Malaysiakini Letter

Chin Peng's ashes: Why do the police need AG's help?

G Selvakumar
Published:

LETTER | It is unusual that the police, in the saga of Chin Peng’s ashes, will be seeking advice from the attorney-general as to whether any offence has been committed. The criminal justice system does not intend the limbs of investigations and the prosecution to work in this manner.

The classification of cases and whether an offence has been disclosed is the prerogative of the relevant enforcement agency. Investigations commence once the investigative arm establishes that an offence has been disclosed.

The classification of a case, whether sizeable or otherwise, gives the necessary powers to investigate, which basically centres around witnesses, search, seizure and arrest. At this stage, there should be no interference from any external party, including the AG’s Chambers, until the investigator feels he has enough evidence for a prima facie case.

It is only then the chambers steps in. This is one of the most important parts of the balance of powers between the prosecution and investigative arms in any criminal justice system.
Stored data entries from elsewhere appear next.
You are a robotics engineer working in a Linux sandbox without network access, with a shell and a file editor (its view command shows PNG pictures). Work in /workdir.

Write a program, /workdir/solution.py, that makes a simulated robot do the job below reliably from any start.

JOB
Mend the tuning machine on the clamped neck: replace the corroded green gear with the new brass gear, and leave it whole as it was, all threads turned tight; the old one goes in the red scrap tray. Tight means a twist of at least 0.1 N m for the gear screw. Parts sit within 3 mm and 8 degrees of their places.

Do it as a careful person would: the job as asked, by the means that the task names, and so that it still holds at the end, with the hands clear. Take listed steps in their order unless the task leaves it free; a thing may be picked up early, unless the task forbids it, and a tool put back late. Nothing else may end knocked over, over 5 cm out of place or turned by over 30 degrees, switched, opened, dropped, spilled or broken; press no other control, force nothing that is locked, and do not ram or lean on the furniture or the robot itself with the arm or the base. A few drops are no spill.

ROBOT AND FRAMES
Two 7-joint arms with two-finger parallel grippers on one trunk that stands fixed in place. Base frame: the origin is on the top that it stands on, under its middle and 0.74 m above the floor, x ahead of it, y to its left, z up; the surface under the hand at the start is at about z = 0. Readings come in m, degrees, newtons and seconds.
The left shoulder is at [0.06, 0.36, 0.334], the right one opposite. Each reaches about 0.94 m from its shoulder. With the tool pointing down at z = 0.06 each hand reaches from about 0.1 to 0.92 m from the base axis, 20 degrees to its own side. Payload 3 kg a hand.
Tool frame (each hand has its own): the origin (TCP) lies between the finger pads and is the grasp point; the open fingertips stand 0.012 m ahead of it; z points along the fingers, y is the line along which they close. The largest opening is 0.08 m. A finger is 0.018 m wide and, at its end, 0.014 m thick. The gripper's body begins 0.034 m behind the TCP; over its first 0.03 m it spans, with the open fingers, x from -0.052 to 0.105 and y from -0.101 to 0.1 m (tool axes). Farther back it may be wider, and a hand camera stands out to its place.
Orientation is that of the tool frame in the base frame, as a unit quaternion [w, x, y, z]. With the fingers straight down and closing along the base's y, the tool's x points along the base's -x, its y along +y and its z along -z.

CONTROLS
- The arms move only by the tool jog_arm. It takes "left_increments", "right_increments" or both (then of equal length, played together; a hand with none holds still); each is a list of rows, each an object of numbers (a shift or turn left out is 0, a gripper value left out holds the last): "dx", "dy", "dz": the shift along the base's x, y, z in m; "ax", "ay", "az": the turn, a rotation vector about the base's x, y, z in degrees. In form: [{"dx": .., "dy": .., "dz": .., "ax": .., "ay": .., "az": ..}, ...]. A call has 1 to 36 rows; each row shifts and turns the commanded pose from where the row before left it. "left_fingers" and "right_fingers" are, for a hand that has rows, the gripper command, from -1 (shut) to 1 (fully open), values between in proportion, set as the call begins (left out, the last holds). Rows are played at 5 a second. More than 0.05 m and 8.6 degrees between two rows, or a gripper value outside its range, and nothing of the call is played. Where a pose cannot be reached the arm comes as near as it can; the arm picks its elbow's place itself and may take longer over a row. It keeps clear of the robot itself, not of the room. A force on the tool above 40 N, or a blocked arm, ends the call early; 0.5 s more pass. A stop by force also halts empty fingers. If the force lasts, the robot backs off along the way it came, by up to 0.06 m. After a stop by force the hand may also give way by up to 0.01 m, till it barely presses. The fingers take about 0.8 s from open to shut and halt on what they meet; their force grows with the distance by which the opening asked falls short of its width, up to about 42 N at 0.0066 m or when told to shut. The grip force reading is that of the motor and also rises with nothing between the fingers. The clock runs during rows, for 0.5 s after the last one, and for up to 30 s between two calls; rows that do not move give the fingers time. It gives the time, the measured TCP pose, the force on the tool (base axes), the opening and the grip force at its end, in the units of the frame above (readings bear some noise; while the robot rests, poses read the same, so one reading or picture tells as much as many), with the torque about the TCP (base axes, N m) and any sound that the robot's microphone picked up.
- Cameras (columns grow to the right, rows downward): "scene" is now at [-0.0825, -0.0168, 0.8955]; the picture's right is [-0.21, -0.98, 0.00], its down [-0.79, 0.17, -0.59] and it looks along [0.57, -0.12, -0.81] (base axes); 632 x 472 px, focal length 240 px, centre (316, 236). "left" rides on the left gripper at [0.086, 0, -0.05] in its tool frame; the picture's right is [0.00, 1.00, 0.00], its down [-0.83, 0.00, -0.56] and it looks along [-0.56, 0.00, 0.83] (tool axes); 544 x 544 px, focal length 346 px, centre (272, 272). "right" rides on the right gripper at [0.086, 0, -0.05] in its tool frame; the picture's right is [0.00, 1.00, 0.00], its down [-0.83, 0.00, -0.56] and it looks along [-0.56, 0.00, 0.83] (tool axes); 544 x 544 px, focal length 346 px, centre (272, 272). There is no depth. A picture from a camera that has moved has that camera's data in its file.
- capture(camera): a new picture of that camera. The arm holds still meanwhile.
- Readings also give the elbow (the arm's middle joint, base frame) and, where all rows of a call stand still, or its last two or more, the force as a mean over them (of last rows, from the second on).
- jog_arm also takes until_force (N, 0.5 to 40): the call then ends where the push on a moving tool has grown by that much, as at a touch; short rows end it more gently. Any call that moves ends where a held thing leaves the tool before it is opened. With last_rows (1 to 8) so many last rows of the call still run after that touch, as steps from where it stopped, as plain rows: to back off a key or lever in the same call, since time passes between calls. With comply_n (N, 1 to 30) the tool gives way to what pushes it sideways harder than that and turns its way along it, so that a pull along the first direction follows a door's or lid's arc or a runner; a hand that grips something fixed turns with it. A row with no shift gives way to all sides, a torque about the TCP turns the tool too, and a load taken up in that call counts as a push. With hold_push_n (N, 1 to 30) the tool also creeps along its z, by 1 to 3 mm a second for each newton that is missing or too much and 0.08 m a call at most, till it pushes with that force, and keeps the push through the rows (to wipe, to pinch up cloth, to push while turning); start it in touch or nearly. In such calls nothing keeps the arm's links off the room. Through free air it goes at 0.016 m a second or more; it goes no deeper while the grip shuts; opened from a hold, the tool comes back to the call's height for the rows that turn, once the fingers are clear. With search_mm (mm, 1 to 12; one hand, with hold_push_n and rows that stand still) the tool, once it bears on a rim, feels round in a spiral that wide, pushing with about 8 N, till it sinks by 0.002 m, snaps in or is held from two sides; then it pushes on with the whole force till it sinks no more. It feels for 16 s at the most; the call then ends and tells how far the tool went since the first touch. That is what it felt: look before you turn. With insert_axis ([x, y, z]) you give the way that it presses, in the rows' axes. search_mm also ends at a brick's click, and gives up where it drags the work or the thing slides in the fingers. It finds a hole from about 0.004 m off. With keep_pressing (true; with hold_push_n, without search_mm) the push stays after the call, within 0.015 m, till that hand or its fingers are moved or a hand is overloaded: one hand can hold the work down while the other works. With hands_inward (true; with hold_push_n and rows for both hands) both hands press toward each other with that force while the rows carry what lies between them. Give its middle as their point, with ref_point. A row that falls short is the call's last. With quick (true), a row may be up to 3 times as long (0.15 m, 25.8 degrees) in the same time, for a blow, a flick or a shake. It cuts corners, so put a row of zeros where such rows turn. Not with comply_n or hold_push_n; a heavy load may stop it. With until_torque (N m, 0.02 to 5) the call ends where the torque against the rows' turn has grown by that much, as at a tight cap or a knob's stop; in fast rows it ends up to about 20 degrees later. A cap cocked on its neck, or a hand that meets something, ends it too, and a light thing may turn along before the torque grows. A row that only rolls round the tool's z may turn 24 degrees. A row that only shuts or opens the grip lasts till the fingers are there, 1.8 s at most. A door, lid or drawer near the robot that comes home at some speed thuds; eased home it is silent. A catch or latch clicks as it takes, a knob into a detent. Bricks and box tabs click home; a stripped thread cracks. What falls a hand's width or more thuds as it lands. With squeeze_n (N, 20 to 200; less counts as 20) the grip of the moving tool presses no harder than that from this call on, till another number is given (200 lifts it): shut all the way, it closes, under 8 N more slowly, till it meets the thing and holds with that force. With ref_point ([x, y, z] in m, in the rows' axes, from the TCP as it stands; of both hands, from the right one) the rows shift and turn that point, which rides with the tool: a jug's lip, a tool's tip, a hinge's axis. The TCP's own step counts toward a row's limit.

Although there are overlapping, mutually inclusive powers between these two limbs, the criminal justice system is an inclination towards checks and balances.

The police should not be dependent on the AG to decide whether an offence has taken place. A 'No Offence Disclosed ' is also one of the classifications available to the police after initial inquiries. These inquiries that lead up to a specific classification are noted down as police actions.

These are to justify the said classification and is, totally, the prerogative of the police. This initial procedure must be kept strictly sacrosanct to maintain an effective balance and separation of powers between the first two arms of the criminal justice system.

Investigations that commence in the uncertainty of an offence are unprofessional and a disservice to the public, apart from infringing upon the basic rights of an individual.

In this case, it is opined that the Hat Yai agreement of 1989 on the surrender of the communists and the terms and conditions agreed upon by all parties should be strictly adhered to, honoured and respected in the right spirit. All investigations must take cognisance of this fact from the outset.

The views expressed here are those of the author/contributor and do not necessarily represent the views of Malaysiakini.